The Post-Transcriptional Regulatory Element of Hepatitis B Virus: From Discovery to Therapy - PubMed
- ️Mon Jan 01 2024
Review
The Post-Transcriptional Regulatory Element of Hepatitis B Virus: From Discovery to Therapy
Karim Mouzannar et al. Viruses. 2024.
Abstract
The post-transcriptional regulatory element (PRE) is present in all HBV mRNAs and plays a major role in their stability, nuclear export, and enhancement of viral gene expression. Understanding PRE's structure, function, and mode of action is essential to leverage its potential as a therapeutic target.
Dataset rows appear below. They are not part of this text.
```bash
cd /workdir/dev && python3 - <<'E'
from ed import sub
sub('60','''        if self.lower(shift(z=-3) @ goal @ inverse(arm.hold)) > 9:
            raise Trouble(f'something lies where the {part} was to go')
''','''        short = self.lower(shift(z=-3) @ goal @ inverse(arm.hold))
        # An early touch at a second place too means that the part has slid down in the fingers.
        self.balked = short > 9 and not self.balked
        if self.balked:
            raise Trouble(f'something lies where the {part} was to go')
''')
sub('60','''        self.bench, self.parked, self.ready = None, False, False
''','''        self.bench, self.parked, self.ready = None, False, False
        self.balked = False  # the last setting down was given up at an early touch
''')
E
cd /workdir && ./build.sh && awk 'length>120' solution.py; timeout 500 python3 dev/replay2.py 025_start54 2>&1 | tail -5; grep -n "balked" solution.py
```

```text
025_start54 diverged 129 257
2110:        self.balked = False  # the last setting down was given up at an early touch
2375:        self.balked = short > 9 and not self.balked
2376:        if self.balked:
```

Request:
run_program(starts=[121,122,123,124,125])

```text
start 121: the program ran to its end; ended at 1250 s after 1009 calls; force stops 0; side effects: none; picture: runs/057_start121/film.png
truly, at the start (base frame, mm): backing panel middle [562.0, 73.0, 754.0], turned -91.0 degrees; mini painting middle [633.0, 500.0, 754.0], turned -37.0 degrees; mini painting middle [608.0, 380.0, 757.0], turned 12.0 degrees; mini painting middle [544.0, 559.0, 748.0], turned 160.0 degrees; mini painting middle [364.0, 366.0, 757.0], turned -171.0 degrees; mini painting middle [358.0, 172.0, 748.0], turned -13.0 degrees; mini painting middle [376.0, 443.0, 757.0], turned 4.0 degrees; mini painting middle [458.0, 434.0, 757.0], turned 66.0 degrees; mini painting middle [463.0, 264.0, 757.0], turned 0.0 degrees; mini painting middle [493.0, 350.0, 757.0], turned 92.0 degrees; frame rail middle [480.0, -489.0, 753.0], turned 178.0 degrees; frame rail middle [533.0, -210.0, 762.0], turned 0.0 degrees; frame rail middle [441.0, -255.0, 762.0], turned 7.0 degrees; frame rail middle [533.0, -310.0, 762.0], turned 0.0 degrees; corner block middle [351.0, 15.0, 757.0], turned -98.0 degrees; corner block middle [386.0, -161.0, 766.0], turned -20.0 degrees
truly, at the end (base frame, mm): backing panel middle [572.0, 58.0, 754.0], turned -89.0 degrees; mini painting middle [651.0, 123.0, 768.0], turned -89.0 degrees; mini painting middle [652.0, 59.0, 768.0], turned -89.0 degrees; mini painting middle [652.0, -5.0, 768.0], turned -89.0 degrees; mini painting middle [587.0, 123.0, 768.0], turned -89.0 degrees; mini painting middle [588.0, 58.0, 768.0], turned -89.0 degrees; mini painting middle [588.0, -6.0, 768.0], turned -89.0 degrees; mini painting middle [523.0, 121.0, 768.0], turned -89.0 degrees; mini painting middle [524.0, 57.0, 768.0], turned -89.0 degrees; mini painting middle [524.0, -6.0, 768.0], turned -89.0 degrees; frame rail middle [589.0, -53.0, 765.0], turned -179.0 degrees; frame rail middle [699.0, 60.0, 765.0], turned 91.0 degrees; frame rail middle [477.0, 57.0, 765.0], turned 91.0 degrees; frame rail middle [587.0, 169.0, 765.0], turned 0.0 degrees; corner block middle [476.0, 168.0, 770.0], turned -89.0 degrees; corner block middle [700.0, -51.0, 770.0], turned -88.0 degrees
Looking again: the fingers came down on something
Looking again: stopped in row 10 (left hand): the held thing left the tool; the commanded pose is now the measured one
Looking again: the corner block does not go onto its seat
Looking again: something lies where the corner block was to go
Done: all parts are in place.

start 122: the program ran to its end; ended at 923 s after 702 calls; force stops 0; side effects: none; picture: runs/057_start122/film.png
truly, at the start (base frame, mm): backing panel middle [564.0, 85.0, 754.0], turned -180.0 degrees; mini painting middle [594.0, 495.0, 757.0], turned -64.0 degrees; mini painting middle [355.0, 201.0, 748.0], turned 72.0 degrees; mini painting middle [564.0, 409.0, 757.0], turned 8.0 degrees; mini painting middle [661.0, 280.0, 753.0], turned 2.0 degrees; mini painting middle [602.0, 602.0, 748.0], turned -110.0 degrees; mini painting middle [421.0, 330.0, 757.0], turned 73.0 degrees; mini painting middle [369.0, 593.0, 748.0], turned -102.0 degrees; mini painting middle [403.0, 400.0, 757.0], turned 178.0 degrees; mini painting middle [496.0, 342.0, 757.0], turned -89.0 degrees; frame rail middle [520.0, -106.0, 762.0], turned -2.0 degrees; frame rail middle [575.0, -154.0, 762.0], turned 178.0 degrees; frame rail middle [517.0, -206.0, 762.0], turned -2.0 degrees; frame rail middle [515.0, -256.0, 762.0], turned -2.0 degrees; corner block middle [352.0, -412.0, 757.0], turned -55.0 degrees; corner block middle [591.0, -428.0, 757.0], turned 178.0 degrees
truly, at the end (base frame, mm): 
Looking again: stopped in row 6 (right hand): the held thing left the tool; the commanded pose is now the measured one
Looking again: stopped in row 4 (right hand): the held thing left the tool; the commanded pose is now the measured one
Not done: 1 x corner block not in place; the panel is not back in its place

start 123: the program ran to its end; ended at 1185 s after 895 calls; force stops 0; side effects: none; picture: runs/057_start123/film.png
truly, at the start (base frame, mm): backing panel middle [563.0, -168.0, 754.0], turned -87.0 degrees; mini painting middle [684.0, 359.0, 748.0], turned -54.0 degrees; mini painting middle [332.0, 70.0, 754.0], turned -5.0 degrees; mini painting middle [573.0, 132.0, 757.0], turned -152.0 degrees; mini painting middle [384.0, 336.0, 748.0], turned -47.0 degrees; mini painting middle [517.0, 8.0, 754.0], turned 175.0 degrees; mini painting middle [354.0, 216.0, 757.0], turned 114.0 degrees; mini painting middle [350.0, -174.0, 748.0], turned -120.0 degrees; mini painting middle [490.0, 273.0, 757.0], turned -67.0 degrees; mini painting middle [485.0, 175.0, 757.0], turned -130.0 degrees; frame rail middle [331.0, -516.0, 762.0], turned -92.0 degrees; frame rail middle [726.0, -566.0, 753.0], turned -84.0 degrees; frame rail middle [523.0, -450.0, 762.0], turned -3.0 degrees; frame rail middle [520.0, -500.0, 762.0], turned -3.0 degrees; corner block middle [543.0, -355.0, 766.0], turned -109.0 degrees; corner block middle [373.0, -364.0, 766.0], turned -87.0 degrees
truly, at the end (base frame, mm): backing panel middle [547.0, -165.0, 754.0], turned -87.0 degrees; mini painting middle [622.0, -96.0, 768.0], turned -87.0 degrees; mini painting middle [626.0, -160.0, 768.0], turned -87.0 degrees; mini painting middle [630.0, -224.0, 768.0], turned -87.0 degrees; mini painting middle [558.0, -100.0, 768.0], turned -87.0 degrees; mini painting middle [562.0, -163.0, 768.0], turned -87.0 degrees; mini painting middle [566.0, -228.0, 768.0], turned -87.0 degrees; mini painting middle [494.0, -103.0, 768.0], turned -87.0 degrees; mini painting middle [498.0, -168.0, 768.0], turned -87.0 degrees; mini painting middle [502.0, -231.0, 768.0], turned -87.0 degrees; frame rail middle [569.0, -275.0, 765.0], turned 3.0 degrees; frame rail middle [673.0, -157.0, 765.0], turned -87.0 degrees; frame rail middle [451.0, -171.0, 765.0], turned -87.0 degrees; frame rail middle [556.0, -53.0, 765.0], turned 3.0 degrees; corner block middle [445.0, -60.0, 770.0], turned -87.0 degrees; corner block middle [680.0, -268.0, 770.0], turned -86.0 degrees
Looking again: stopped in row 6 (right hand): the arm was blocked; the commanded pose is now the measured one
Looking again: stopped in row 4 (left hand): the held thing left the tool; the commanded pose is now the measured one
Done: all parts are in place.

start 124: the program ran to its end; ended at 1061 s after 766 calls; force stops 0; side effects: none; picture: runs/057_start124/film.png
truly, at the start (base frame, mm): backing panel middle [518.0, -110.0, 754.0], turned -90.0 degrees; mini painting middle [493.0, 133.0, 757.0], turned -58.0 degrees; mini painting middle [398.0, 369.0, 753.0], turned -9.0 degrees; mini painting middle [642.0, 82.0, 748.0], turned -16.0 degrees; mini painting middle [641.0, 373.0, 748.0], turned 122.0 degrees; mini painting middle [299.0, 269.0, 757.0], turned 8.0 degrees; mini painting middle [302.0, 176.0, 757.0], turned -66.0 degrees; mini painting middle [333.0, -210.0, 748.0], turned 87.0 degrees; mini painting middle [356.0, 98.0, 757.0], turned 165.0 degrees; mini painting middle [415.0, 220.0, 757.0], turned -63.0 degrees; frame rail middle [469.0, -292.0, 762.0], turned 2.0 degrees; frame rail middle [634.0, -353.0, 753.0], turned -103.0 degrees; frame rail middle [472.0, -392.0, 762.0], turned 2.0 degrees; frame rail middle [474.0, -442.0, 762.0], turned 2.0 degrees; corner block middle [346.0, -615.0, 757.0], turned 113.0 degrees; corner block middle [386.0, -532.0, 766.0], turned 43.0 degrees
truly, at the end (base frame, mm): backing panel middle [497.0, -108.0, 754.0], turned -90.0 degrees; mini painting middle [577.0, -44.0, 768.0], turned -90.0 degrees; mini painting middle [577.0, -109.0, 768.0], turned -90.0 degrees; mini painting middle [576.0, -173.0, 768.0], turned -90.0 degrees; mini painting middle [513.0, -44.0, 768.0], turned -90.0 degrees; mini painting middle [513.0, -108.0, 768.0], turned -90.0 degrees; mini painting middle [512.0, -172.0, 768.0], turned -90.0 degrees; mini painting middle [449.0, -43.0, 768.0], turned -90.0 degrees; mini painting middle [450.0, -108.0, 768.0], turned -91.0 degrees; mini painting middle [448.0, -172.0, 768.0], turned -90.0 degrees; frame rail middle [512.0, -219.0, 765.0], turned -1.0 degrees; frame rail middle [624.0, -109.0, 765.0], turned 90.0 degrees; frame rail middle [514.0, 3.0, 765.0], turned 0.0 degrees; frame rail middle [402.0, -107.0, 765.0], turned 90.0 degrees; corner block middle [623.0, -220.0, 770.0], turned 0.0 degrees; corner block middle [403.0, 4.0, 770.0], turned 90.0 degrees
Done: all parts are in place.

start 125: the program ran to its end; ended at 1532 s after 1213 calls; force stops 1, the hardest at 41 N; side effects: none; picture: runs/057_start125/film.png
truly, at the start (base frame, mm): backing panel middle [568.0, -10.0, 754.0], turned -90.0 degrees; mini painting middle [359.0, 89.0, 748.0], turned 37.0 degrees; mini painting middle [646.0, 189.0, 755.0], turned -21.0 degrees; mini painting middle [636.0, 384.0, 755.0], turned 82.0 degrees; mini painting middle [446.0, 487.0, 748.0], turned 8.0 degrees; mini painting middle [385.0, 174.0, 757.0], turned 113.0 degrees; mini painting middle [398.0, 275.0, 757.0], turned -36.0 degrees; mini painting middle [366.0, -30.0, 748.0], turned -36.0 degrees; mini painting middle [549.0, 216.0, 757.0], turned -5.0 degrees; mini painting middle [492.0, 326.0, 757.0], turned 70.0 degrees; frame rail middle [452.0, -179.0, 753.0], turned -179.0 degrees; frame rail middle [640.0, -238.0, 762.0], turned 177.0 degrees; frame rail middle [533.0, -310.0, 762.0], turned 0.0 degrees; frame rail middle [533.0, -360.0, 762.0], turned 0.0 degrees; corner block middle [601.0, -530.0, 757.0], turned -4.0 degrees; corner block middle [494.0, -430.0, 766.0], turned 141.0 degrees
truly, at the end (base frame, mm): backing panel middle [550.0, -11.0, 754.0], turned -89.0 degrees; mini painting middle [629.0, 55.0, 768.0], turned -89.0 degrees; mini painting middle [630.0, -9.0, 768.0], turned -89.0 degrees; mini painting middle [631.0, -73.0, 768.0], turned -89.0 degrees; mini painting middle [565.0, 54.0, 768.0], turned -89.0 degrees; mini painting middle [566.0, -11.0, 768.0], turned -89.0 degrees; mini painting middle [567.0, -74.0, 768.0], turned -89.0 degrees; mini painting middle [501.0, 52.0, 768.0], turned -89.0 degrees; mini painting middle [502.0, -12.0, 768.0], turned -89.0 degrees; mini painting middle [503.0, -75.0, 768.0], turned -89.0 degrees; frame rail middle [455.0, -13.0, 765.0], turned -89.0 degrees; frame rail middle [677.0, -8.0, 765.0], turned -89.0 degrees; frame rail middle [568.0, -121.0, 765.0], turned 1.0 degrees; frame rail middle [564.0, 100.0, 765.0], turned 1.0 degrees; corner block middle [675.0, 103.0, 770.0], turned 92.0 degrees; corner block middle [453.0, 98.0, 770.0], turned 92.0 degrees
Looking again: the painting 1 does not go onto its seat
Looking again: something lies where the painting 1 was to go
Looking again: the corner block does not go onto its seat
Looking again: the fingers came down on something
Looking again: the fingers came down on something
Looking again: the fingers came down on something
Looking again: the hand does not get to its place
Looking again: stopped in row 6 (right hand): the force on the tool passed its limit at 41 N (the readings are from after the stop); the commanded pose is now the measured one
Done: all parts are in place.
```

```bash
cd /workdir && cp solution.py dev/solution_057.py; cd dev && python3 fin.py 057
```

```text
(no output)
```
A wide range of PRE-based reagents and tools have been developed and assessed in preclinical and clinical settings for therapeutic and biotechnology applications. This manuscript aims to provide a systematic review of the characteristics and mechanism of action of PRE, as well as elucidating its current applications in basic and clinical research. Finally, we discuss the promising opportunities that PRE may provide to antiviral development, viral biology, and potentially beyond.
Keywords: PRE; RNA; RNA tailing; TENT4A/B; ZCCHC14; hepatitis B; therapeutics.
Conflict of interest statement
The authors declare no conflict of interest.
Figures
Schematic representation of HBV genome organization, transcripts, and PRE bipartite structure. (A) HBV genetic map. HBV rcDNA is depicted with its negative (orange) and discontinuous positive (purple) strands, DR1/DR2 intersection, and covalently attached HBV polymerase (P). The four overlapping open-reading frames (preC/C, P, PreS1/preS2/S, and X) are shown (green arrows). Four classes of transcripts generated by HBV that terminate at a shared polyadenylation site (polyA) are shown (black arrows). (B) HBV transcripts. The five HBV RNA transcripts are shown, each depicting the transcription start site (TSS) at the 5′ cap termini (black circles), and several viral cis-elements: PRE, polyadenylation stimulating sequence (PSS), unconventional UAUAAA poly(A) signal (PAS), and ZAP-responsive element (ZRE). Nucleotide numbering is based on HBV genotype D. (C) PRE bipartite structure. An expanded view of PRE shows that all HBV RNA transcripts contain a complete PRE, except for HBx mRNA. Complete PRE is composed of PREα and PREß (containing elements PREß1 and PREß2). PREα has a La protein binding site (La) and a conserved stem–loop structure (SLα). PREß1 has a stem–loop structure (SLß). PREß2 has a polypyrimidine binding protein 1 docking site (PTBP1). Figure was created with
Biorender.com.
Schematic representation of PRE mode of action. (A) ZCCHC14 and TENT4A/B form a complex with the SLα pentaloop (CAGGU) of HPRE to initiate polyadenylation at the 3′ end, facilitating protection of HBV RNA against degradation, nuclear export to the cytoplasm, and translation. (B) RG7834 is a small molecule that specifically inhibits TENT4A/B enzymatic activity, thus blocking mixed tailing on the 3′ end of HBV RNA. This blockage leads to the degradation of HBV RNA by cellular nucleases, potently suppressing HBV replication both in vitro and in vivo. Figure created with
Biorender.com.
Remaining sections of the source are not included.